In all the concern over what other people might do with the information in them, she had never stopped to wonder what they meant to P.B.

All that research, everything that must have gone into creating and perfecting the demon, to creating her friend…And she had been treating it like a liability, something to be destroyed, without even pausing to consider their real beauty, their real value.

“They’re yours,” she said gently.

“What?”

“Yours. Take them. Do whatever you want with them.”

He held the book in his huge flat paws, and she could almost see the desire in him to stroke the leather, like a human might a holy text, or a childhood diary.

“You think I should destroy them.”

She did, actually. She had seen the black sludge that was in her system, knew firsthand what she was capable of if she thought it was the right thing, the necessary thing. She had killed—
thou shalt not kill
—and she had tampered with a Null’s brain—
for the good of a Talented child
—and she had done it again to protect herself from that security guard. She hadn’t gone too far—not like those mages had, to destroy a man for their own use, but…But she could still fall into that dark abyss. She could still go mad, if their connection, human and demon, ever failed.

If it did, would she want to create a new one? Would she be driven to, in order to survive? Would she do it, to save herself…Or someone she loved?

If it was now, if Neezer were still salvageable, would she…

It doesn’t have to be this way.
Her own voice, pleading with a madman for a second chance.

Better never to know. Better never to understand that much about what she was capable of.

Let the
Cosa
never know, either. Let them heal, and survive as they always had, and have illusions about their innate strength, and good intentions.

“Let them be myth,” she said, not answering him directly. “Humans have no need to know. The Fatae have no need to know. Demon…someday, you may want offspring. Or you may not. But that’s only for you to decide. Let demon determine your own species’ future.”

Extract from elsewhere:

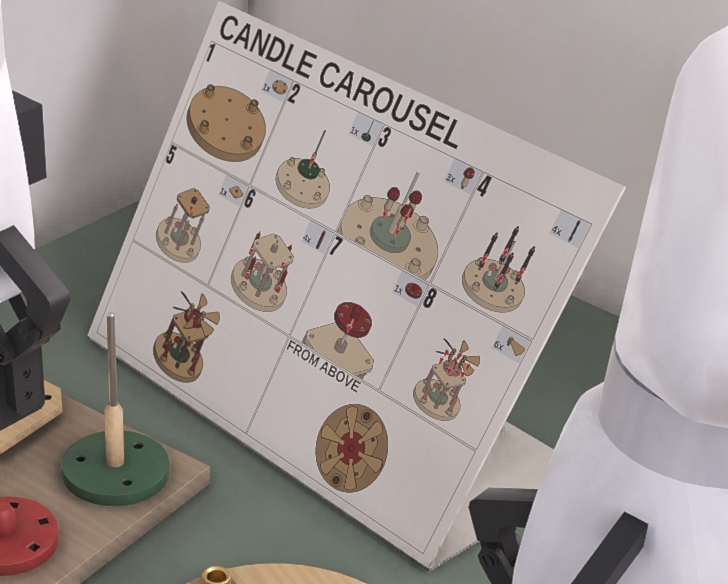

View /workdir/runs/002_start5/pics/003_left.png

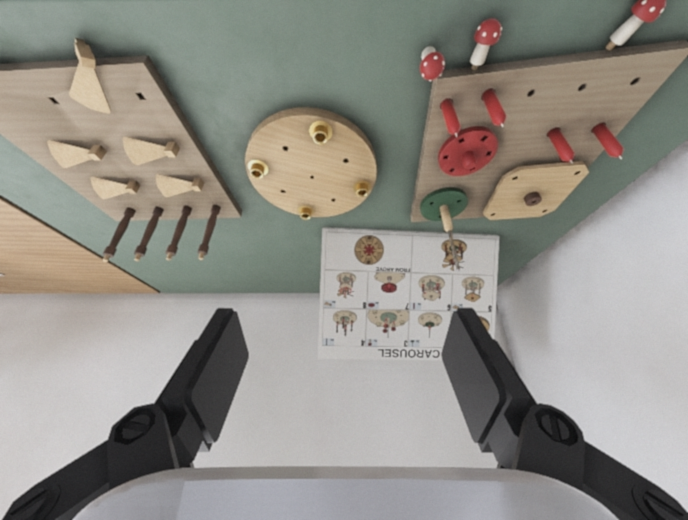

It was a speech, for her, and she didn’t feel comfortable even as the words were coming out of her mouth, but some of the tension seeped out of P.B.’s body as she spoke.

“They’re yours,” she said again. It was all she could say, really.

“Aren’t you…” His dark red eyes met hers in an unflinching gaze. “This could answer all the things you’ve been wondering about. The stuff you haven’t been talking about.”